Semantic Interaction Protocol

Krippendorff and Butter (1984) argued that the meaning of something does not lie on the surface but emerges from its use. Developing this assertion, Krippendorff (2006) proposed an interaction protocol (see Figure 2) to illustrate an interaction sequence. The logic of each interaction step, with subdivisions observed from the outside world, might help us penetrate users’ inner perceptions. In the diagram, there is a “floating” interface followed by different stages of action and product feedback or subtle changes in appearance. In this protocol, users first sense the initial appearance (s1), which might evoke the memory and meaning of a product (m1), which will then trigger their first action (a1), finally resulting in feedback (s2).
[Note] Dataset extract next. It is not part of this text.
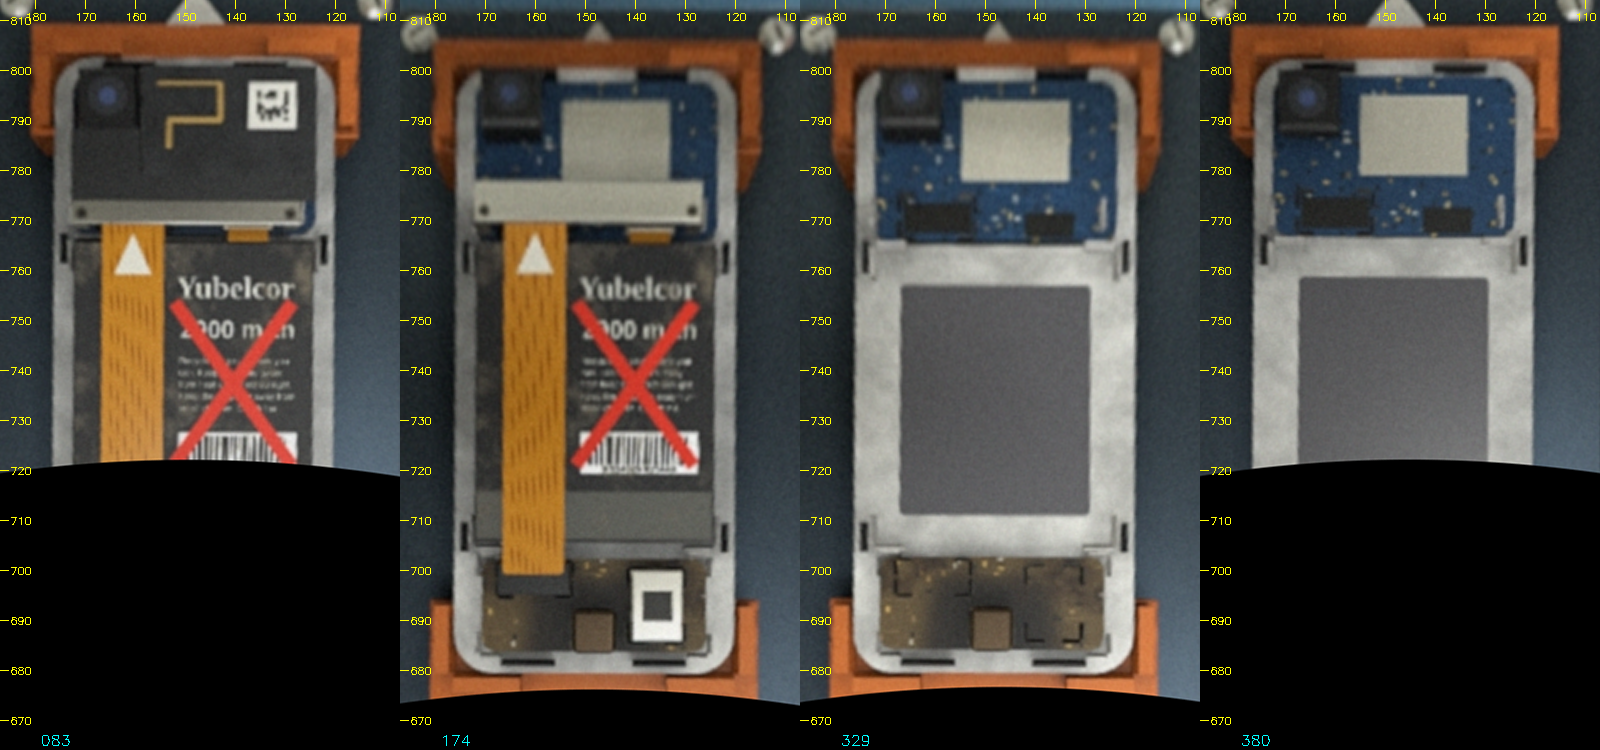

This triplet includes sensing the present state (st), acting with input (at), and sensing the next state (st+1). After that, users may initiate the next triplet for the next stage, or they may operate it in reverse for recovery. If we regard this diagram from the perspective of puzzle solving when a product is unfamiliar to users, we can see that it may correspond to the process of sensing incongruity, detecting it, and resolving it by sensing its interval responses (including feedback or function). At any stage of this protocol, different sensations constitute the range of presumable actions and senses, and are related to expectations or unexpected operations, followed by feedback, step by step. In this protocol, we can also observe the emotional response in each step to see the interval interaction and product feedback (including appearance and function) related to later wow; it also allows us to investigate their sophisticated relationship using metaphorical products.

Figure 2. Interaction protocol (originated by Krippendorff, 2006).
Solid arrows delineate the product mechanism; dotted arrows signify what users embody.

Narrative Order

The concept of metaphor comes from linguistics. When a user’s interaction is related to a metaphorical context, seeing how to deploy the context—the narrative order—could be helpful for categorizing the expressions of interaction. In addition, experiencing a metaphorical design has also been compared to encountering a poem or stage play. Similar to listening to or reading a story, audiences or readers are first mainly stimulated by structure and expression (Cpuchik & Hilscher, 2008). By referencing their own experiences, they project themselves into the scenario during a play or narrative—or in an interaction, as in our case. Krippendorff also pointed out that simple narrative and design both involve cooperative figures (teller–listeners and designer–users, 2006) and that they have similar constructions (subject–verb–object and actor–action–target, 1990).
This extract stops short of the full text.